A HIGHLANDER’S glory and felicity consisted in the extent of his fold, and the number of his family.

He could never have too many children, or too many cows; however great the difficulty might be of rearing the first to maturity, or providing winter fodder for the last. But to parade either one’s cows, or one’s children, in any unnecessary display, or for a stranger to make any remark on the abundance of them, is by no means safe.

Of this superstition numberless instances might be given. Of these, the most signalised which I recollect derives interest from the royal and beautiful personage concerned in it; it is said to have happened when Queen Mary made that memorable excursion to the North, which proved so fatal to the Gordons.

She stayed for some days at Inverness, in the castle (so well known as the scene of King Duncan’s murder), and received there the homage of all the neighbouring gentry and nobility.
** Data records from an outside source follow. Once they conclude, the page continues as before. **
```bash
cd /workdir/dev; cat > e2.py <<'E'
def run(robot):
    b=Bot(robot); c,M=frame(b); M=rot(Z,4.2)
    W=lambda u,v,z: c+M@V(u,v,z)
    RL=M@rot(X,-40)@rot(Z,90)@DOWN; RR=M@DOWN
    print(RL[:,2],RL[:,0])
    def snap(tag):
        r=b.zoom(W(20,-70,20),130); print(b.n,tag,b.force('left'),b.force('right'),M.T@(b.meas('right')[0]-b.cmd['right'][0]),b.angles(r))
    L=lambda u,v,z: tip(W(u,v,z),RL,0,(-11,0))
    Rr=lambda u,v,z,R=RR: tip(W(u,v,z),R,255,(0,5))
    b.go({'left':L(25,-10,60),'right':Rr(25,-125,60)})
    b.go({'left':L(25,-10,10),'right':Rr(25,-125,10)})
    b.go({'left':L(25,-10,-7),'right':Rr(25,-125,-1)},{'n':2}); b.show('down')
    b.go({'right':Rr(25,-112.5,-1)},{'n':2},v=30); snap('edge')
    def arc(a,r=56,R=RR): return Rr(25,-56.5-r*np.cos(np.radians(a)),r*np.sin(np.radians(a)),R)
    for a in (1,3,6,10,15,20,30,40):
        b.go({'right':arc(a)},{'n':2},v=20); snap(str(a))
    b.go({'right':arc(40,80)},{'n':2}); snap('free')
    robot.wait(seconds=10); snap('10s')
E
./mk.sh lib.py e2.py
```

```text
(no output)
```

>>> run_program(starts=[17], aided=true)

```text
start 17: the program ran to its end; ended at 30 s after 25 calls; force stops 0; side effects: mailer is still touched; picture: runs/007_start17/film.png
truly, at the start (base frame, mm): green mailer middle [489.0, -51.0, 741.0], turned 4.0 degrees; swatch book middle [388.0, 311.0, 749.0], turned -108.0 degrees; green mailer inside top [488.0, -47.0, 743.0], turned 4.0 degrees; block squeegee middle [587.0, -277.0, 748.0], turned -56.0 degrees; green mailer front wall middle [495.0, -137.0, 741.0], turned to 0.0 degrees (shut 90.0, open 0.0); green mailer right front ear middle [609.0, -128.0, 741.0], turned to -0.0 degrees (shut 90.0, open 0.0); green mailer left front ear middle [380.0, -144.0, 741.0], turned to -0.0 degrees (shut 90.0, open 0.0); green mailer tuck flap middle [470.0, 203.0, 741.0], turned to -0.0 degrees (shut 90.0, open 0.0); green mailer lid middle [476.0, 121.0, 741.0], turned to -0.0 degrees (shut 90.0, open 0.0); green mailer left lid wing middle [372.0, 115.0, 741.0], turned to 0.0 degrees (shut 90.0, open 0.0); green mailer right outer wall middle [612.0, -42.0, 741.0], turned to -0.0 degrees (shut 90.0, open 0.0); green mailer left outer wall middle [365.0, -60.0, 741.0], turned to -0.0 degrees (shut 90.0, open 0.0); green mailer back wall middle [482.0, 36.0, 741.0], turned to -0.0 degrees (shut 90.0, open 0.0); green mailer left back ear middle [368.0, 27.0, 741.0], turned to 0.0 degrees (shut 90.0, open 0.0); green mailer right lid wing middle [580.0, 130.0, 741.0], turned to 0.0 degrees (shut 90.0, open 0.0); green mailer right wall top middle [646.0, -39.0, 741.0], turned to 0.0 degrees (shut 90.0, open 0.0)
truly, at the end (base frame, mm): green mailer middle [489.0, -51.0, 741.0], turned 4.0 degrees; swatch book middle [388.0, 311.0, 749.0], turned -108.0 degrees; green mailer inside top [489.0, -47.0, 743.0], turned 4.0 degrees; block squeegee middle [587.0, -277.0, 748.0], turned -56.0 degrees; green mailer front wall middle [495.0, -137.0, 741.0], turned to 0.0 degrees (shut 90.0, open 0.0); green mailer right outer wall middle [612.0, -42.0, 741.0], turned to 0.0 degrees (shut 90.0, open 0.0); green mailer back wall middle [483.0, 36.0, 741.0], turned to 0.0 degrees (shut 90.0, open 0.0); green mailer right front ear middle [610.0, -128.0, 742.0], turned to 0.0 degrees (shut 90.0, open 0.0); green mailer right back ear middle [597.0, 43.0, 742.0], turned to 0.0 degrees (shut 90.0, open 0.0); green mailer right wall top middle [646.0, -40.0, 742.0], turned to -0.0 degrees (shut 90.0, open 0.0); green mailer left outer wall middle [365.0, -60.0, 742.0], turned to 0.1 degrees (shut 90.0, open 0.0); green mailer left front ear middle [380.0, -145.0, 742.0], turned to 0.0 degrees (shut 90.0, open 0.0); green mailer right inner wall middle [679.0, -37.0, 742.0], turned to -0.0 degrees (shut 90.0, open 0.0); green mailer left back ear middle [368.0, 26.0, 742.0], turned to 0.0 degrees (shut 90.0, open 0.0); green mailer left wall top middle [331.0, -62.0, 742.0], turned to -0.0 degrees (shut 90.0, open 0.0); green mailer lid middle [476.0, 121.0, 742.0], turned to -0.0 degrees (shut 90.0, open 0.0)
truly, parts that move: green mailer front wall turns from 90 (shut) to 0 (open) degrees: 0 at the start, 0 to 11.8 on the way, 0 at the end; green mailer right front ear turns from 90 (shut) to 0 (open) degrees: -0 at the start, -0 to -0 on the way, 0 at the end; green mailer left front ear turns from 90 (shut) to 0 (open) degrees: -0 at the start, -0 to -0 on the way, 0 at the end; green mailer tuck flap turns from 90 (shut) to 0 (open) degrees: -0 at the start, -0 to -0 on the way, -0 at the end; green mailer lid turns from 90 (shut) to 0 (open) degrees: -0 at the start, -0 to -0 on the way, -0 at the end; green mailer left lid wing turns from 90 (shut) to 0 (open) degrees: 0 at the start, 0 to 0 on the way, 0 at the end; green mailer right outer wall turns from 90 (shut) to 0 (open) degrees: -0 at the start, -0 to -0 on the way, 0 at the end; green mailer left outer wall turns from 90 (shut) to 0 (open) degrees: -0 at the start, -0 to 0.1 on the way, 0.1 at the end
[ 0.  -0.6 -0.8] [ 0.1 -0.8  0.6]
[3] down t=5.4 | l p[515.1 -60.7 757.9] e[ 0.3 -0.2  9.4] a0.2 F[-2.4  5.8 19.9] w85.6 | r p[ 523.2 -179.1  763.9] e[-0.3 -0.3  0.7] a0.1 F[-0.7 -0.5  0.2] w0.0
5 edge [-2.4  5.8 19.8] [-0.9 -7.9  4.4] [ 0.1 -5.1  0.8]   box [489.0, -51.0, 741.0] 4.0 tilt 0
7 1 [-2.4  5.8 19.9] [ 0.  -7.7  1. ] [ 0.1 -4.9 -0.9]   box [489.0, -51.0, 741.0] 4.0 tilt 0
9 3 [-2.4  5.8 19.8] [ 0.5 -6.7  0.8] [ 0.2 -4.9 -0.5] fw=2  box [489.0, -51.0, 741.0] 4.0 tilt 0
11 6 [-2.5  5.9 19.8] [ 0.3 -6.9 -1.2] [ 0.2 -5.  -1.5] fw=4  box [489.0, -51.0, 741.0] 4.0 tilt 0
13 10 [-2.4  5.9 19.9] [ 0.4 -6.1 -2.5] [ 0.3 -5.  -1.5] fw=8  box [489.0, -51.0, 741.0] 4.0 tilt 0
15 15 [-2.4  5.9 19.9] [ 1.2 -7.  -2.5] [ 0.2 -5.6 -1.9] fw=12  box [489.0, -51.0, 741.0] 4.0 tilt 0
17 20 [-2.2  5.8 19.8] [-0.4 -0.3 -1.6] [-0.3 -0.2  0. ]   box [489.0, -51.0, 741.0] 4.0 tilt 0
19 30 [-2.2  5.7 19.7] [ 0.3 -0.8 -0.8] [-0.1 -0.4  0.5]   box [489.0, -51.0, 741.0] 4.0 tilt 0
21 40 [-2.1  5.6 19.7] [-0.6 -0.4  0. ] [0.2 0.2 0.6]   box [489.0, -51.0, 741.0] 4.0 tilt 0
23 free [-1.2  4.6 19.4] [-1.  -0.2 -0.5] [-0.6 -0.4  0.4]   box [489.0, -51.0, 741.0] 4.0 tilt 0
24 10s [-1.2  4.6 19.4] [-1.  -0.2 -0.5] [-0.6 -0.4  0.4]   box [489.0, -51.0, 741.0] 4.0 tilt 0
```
There lived at that time in Ross-shire a wealthy and powerful family of the name of Monro, whose title I do not remember.

The laird had been attending his sovereign with all due loyalty on her expedition. The lady had twelve sons, and twelve daughters, many of whom were married, or otherwise detached from the family.

She was at much pains, however, in collecting them, wherever they were dispersed, to adorn her train, in the presence of royalty.

The sons were all dressed in "Lincoln green," the wonted costume of knights and hunters, and led the procession in gallant array, mounted upon sable steeds. Next, their mother, decked no doubt in her best array, followed attended by her daughters, attired in white, and mounted on horses of the same colour. This goodly train was ushered into the royal presence, after being duly announced. The matron, dropping on one knee, made obeisance, and told her sovereign she had here brought twelve squires and twelve damsels, ready to devote themselves to her service. The queen started from her seat, overwhelmed with astonishment and admiration, and cried, "Madam, ye sud tak this chair, ye best deserve it." After this exclamation, the ceremonial was properly adjusted, and the family returned home, enchanted with the grace and loveliness of their accomplished sovereign. It was, however, remarked, that from that day they were never again seen together, and that this imprudent mother was the sad survivor of the far greater number of the children thus rashly exhibited.